The fifteenth-century Herbarius Latinus maintains that the plant was also a strong diuretic. [According to the Roman natural historian Pliny, the plant grew on watery ground (Book XXVII.71)]. The name Dipsacus given to the genus derives from the Greek verb “to be thirsty,” and the propensity of the plant to gather rainwater and dew in the cup formed by its perfoliate (pierced by the stem) leaves has been noted since antiquity. It was known to the Romans as labrum Veneris, or “Venus’s lip.” One of the common names used by Renaissance writers is “Venus’s basin.” The water gathered in the plant’s leaves was believed to have cosmetic and curative powers and to be especially effective in removing warts. In Adam in Eden, a history of plants published in 1568, the herbalist William Coles uses the teasel’s association with Venus and its prickliness to point a moral lesson, comparing the flower heads to whores who tear and destroy both the estates and the bodies of those who consort with them.
The teasel represented in the foreground of the tapestry shown above may have been used to enhance the work’s allegorical theme. The Hunt of the Frail Stag is a symbolic representation of human frailty and vulnerability to vice. The teasel in the scene may symbolize the toil and tribulation brought into the world at the Fall of Man. (According to the book of Genesis, thistles and thorns did not exist in Eden, but came into being when God cursed the earth after Adam and Eve sinned.) Another fragment from the same series, currently on view at The Cloisters, shows Old Age driving the stag out of a lake.

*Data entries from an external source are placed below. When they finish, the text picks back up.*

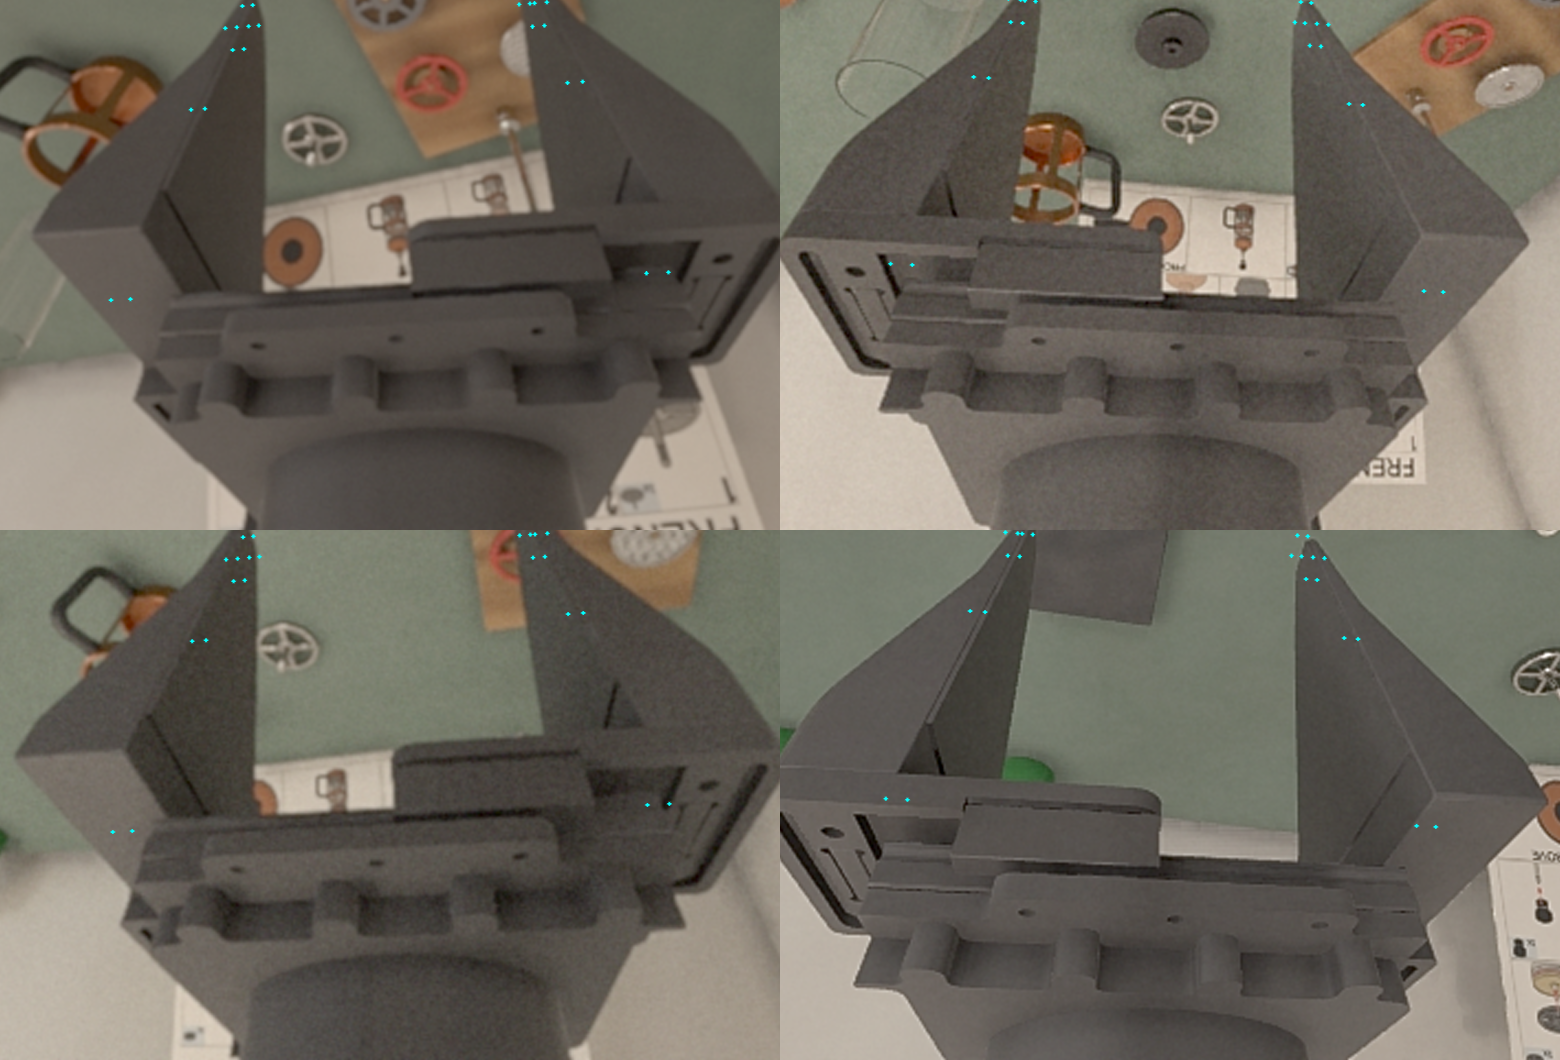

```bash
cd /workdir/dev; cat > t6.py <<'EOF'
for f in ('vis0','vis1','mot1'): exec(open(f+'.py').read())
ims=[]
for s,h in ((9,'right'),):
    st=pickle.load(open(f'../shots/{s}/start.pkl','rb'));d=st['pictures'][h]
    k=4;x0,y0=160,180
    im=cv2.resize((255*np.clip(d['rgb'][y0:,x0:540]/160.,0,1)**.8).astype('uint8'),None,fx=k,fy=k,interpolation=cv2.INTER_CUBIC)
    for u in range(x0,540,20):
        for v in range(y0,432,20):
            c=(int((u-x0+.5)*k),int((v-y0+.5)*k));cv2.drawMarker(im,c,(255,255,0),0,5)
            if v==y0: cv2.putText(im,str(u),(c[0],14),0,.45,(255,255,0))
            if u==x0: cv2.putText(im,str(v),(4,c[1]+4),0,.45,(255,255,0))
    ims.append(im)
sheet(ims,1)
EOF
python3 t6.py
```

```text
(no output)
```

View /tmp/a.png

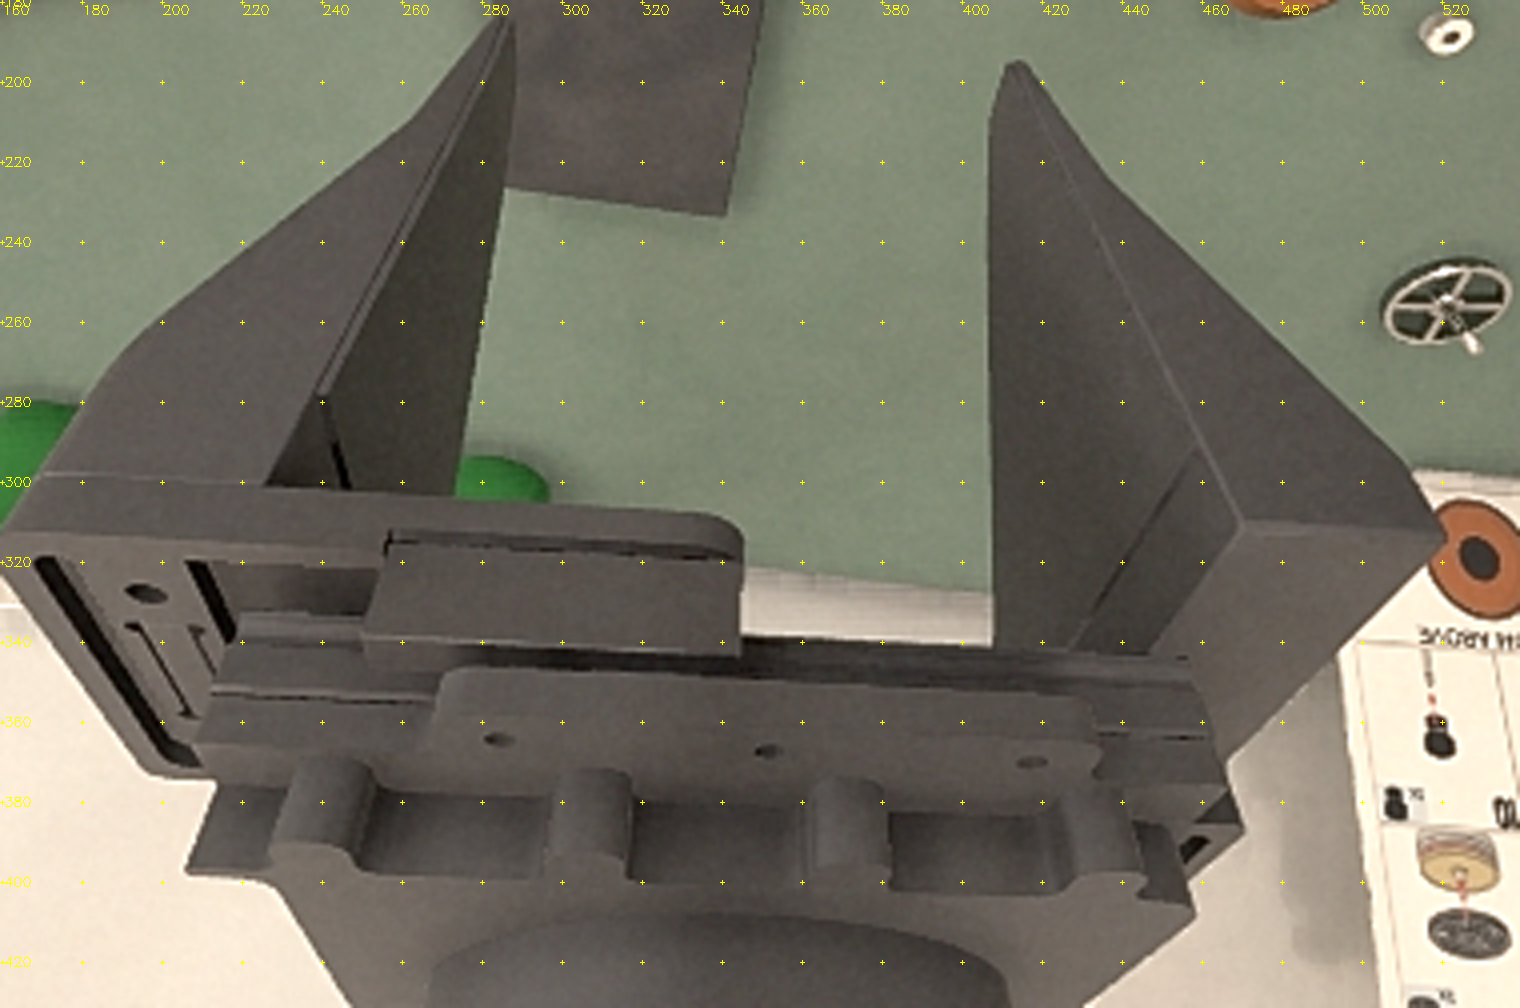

The hounds Heat, Grief, Cold, Anxiety, Age, and Heaviness pursue him and a large and very thorny rosebush is shown beneath the forelegs of the stag.
—Deirdre Larkin
Sources:
Anderson, Frank J, ed. “Herbals through 1500,” The Illustrated Bartsch, vol. 90. New York: Abaris, 1984.
Grieve, Maude. A Modern Herbal. 1931. Reprint: New York: Dover Publications, 1971.
Grigson, Geoffrey. The Englishman’s Flora. 1955. Reprint: London: J. M. Dent & Sons, 1987.
Gunther, Robert T., ed. The Greek Herbal of Dioscorides Translated by John Goodyer 1655. 1934. Reprint. New York: Hafner Publishing, 1968.
Tags: Dipsacus_fullonum, teasel




October 28, 2009 at 2:45 pm
thanks, Deirdre! your blog so inspires my writing! now i also know where those pesky thorns come from! also, i’m thinking burrs - yup, now i know where they came from too!! t
October 29, 2009 at 4:46 pm
Hi, Thea—I haven’t gotten around to discussing burrs yet, but we have grown burdock (Arctium lappa) in the medicinal bed in Bonnefont Garden in years past. Although a cultivated form of burdock known as ‘gobo’ is a traditional vegetable in Japan, and has now become popular in the United States, most Americans know burdock as a noxious weed. The Swiss inventor of Velcro was directly inspired by the burrs that clung to his pants after a walk.